Мы летели со Славой домой, унося драгоценный подарок, одурев от счастья. А я не могла понять, как Дмитрий Дмитриевич, зная меня только как оперную певицу, смог угадать во мне мое творческое прошлое — оперетту, эстраду. Ведь цикл написан для эстрадной куплетистки с оперным голосом! Уже через несколько дней мы пришли показать Дмитрию Дмитриевичу нашу новую работу.

— Замечательно, просто замечательно! Только вот боюсь, не разрешат к исполнению…

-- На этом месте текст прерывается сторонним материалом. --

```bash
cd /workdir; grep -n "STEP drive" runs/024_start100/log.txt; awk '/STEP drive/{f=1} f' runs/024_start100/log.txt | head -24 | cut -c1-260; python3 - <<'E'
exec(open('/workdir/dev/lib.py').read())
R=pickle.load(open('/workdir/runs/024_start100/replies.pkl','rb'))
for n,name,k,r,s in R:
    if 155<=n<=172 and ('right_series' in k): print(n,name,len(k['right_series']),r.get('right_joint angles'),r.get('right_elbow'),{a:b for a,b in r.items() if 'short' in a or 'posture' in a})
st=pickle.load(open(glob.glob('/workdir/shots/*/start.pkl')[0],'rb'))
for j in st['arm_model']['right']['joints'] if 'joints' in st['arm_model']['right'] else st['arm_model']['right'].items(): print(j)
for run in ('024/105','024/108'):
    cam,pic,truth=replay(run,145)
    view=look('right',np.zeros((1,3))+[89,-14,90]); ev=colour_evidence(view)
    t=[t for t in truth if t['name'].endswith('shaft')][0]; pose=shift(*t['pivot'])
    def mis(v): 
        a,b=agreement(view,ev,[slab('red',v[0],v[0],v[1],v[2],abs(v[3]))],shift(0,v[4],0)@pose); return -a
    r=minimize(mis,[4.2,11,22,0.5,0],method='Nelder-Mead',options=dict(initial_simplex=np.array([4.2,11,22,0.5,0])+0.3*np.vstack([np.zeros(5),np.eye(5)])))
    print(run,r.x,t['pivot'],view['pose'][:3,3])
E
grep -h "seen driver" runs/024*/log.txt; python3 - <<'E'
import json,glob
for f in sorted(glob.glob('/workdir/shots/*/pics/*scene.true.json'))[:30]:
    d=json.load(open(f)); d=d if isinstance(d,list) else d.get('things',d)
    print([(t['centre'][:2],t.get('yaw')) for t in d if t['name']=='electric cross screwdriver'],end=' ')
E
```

А ведь и верно, там же «Потомки»! И хоть стихи написаны до революции, а книга недавно издана в Советском Союзе, но с музыкой Шостаковича стихи приобрели совсем другой смысл, и получается, что написаны они сегодня — и против советской власти с ее бредовой идеологией.

Наши предки лезли в клети
И шептали там не раз:
«Туго, братцы, видно, дети
Будут жить вольготней нас».
Дети выросли, и эти
Лезли в клети в грозный час
И шептали: «Наши дети
Встретят солнце после нас».
Нынче, так же, как вовеки,
Утешение одно:
«Наши дети будут в Мекке,
Если нам не суждено».
Даже сроки предсказали —
Кто лет двести, кто пятьсот,
А пока лежи в печали
И мычи, как идиот.
Разукрашенные дули,
Мир умыт, причесан, мил…
Лет чрез двести? Черта в стуле!
Разве я Мафусаил?
Я, как филин, на обломках
Переломанных богов.
В неродившихся потомках
Нет мне братьев и врагов.
Я хочу немного света
Для себя, пока я жив.
От портного до поэта —
Всем понятен мой призыв.
А потомки? Пусть потомки,
Исполняя жребий свой
И кляня свои потемки,
Лупят в стенку головой.

Ясно, что такой текст с эстрады петь не дадут — это же про сегодняшний день, лучше и не скажешь. И вдруг меня осенило:

— Дмитрий Дмитриевич, назовите цикл «Картинки прошлого». Киньте им кость, иначе не разрешат. А какого прошлого? Вчера — это тоже уже прошлое. Публика так и воспримет.

Дмитрий Дмитриевич был доволен и едко смеялся:

— Вот прекрасно придумано, Галя, прекрасно придумано. Под «Сатирами» поставим в скобках «Картинки прошлого», вроде фигового листка, прикроем им срамные места…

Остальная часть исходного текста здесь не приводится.